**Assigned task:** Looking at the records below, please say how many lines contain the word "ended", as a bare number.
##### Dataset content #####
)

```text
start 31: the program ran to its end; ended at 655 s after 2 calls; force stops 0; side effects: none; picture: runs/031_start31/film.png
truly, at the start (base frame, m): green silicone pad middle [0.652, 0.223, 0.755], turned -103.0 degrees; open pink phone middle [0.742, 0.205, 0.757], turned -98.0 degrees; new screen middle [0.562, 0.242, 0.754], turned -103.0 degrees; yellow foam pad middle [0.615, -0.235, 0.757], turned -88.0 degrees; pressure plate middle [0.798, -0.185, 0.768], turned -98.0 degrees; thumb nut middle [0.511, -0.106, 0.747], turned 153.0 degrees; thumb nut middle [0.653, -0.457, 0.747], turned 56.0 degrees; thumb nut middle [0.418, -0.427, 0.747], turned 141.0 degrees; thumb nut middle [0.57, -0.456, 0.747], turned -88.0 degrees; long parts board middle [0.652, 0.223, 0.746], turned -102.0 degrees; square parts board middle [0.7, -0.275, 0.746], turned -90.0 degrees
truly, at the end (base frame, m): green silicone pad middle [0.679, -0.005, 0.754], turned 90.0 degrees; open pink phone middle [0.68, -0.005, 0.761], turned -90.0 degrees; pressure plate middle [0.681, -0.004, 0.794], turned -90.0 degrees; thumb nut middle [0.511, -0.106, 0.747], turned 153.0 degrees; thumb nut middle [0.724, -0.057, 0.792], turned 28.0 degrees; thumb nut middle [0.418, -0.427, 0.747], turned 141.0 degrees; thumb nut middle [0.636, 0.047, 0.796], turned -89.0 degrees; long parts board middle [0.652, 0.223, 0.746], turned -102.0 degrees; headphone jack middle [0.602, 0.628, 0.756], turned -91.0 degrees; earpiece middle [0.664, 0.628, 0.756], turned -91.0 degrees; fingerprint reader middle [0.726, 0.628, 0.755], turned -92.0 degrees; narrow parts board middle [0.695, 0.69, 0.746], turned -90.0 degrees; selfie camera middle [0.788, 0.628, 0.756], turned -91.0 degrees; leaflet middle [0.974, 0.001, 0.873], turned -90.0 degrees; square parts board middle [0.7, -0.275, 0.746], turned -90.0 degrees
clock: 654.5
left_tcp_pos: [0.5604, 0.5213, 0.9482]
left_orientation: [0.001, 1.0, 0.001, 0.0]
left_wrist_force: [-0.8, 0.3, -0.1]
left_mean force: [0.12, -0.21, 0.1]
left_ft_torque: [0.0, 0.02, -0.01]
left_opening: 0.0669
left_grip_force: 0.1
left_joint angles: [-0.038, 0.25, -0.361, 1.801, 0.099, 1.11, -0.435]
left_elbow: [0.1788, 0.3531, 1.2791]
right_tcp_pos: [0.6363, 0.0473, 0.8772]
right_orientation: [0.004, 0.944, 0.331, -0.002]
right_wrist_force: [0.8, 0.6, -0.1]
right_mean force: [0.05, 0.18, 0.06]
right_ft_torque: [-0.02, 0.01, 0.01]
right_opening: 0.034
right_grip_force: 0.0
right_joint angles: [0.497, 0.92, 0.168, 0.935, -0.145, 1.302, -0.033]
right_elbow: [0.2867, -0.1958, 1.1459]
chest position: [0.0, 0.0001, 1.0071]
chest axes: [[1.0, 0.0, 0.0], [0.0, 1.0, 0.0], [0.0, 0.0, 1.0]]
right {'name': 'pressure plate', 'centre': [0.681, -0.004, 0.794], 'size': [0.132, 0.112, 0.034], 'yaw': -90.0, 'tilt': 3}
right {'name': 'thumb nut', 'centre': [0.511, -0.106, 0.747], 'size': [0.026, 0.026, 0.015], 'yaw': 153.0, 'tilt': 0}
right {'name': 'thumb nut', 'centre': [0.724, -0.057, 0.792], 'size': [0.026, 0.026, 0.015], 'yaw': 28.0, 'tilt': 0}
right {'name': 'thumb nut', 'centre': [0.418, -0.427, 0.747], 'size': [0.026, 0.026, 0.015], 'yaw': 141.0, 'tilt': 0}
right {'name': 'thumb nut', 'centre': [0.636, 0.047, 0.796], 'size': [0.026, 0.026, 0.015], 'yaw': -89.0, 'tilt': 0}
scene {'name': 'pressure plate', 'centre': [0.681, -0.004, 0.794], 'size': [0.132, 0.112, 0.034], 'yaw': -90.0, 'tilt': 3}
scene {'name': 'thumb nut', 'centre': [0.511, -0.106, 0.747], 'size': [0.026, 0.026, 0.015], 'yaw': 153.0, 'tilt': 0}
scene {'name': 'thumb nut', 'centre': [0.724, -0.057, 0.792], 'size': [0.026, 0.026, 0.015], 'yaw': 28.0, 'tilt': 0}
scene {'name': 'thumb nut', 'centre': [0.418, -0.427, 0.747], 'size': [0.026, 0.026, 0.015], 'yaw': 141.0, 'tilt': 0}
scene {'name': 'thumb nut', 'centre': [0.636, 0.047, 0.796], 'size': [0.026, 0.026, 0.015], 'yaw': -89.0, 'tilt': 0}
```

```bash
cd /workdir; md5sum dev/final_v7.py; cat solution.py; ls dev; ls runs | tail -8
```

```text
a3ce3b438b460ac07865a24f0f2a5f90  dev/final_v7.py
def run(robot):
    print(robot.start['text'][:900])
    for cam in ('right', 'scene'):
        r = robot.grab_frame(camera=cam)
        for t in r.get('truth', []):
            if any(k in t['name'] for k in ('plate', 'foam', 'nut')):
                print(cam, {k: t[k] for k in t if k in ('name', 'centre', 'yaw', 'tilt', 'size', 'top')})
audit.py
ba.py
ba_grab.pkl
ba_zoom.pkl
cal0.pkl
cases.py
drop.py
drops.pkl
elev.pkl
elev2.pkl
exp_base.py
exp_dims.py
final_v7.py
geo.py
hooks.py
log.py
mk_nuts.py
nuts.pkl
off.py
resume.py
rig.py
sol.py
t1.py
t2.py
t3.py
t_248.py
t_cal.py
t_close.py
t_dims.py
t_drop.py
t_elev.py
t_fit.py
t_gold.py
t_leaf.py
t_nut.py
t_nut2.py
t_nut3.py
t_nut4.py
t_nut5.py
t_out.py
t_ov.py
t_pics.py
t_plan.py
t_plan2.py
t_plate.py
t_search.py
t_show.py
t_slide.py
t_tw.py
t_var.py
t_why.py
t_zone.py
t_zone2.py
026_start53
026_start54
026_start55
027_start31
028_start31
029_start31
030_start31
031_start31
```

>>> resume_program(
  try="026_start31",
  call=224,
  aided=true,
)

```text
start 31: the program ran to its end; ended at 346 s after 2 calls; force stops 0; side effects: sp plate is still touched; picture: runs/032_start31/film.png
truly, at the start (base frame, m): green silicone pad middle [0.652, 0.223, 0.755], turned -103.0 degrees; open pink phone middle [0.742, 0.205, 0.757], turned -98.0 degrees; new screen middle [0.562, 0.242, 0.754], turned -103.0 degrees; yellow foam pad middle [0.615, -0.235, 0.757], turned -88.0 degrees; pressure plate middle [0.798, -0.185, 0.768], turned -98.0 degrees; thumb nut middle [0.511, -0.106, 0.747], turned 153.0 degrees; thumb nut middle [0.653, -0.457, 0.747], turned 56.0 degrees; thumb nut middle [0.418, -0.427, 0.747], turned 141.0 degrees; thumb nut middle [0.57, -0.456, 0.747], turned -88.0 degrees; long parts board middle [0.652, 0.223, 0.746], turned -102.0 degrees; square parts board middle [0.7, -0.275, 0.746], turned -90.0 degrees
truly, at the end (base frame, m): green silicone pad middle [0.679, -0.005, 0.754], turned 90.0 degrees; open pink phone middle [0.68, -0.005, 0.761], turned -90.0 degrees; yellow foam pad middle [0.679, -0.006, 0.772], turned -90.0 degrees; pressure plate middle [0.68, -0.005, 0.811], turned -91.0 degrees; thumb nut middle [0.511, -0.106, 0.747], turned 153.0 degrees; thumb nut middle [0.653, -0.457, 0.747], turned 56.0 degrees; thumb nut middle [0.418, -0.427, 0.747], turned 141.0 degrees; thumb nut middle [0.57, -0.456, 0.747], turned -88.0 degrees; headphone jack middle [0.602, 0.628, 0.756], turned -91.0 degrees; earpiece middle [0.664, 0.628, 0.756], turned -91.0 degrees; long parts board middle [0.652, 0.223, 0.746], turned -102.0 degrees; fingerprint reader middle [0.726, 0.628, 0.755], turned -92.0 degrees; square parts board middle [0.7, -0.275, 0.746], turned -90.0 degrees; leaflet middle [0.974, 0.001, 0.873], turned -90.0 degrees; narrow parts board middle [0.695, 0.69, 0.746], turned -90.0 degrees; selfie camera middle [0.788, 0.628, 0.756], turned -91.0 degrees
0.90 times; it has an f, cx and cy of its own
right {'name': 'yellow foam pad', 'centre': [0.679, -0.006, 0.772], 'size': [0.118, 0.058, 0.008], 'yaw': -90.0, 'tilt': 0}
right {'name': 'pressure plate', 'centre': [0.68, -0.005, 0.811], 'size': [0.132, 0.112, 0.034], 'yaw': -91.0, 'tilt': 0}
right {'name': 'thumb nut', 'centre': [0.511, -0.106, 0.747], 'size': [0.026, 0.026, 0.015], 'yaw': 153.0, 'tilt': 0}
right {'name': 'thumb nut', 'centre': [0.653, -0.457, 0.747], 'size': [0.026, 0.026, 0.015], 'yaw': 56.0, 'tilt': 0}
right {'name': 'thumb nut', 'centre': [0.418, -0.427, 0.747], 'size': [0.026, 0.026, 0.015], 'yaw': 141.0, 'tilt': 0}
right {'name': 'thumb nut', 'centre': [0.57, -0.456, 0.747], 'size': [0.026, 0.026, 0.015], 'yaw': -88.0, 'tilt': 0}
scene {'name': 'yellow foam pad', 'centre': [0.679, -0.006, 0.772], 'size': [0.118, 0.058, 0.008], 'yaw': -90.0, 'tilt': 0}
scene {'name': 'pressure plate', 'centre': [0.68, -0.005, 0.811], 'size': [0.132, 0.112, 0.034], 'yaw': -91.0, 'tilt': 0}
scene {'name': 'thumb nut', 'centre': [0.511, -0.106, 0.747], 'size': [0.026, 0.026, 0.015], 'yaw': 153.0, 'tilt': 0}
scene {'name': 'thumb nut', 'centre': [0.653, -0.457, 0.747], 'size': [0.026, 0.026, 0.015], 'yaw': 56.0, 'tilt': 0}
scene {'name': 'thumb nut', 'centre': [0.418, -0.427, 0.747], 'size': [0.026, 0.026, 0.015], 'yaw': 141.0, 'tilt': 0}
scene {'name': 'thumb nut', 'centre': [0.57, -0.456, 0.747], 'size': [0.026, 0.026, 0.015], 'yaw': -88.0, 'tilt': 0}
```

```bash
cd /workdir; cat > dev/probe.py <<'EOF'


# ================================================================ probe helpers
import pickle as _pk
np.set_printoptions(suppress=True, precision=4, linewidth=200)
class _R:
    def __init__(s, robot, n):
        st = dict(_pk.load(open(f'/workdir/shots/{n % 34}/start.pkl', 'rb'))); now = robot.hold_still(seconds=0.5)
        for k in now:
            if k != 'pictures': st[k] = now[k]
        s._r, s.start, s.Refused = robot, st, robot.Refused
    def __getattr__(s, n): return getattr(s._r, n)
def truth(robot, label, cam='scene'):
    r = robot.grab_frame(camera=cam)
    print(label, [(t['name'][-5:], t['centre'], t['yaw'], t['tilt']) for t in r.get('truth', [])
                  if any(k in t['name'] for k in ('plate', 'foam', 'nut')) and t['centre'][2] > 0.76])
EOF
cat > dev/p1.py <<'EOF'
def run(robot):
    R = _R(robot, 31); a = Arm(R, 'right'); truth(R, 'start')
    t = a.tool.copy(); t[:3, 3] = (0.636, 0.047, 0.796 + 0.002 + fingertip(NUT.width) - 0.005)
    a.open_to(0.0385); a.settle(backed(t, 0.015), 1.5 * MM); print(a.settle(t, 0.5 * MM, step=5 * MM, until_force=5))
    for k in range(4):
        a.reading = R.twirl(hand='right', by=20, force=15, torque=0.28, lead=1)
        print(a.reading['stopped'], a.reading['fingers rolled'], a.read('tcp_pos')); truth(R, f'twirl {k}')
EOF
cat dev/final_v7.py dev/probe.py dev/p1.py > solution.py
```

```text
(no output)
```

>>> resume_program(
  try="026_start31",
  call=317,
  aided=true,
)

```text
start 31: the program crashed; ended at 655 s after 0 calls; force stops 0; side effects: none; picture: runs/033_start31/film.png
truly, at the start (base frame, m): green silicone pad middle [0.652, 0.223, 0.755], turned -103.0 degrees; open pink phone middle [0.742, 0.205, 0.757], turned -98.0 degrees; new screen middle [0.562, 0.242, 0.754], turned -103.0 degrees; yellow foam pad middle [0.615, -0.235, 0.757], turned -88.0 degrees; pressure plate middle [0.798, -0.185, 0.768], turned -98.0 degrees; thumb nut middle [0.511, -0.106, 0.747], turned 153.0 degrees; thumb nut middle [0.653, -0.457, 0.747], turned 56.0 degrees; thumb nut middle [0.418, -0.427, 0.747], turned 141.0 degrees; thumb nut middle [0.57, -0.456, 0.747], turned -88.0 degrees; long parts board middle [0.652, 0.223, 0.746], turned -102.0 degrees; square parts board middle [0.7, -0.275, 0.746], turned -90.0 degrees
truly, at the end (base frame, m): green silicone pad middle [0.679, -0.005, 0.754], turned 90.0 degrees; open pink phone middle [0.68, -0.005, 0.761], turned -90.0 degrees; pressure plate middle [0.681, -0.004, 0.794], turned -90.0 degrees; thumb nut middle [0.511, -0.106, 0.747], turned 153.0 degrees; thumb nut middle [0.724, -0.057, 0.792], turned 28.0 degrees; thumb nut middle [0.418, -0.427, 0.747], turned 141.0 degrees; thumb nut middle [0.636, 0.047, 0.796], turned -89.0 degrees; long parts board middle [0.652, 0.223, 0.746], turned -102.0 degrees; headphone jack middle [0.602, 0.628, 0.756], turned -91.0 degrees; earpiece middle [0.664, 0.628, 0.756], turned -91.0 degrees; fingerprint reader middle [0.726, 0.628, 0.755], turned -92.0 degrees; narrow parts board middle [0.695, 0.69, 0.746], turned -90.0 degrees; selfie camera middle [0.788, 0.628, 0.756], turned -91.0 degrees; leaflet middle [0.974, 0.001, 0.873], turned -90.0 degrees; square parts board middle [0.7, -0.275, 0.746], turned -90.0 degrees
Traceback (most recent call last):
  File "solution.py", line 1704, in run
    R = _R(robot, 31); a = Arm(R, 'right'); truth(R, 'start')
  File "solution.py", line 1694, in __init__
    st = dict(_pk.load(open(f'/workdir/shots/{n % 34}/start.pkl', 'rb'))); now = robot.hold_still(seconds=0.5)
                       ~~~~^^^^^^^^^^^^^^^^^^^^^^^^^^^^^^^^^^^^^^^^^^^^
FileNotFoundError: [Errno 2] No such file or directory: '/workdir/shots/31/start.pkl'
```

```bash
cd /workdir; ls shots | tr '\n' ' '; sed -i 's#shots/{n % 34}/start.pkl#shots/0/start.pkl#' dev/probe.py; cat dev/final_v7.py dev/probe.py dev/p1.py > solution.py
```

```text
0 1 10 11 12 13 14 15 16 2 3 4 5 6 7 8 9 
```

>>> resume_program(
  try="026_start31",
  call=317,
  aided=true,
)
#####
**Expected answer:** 3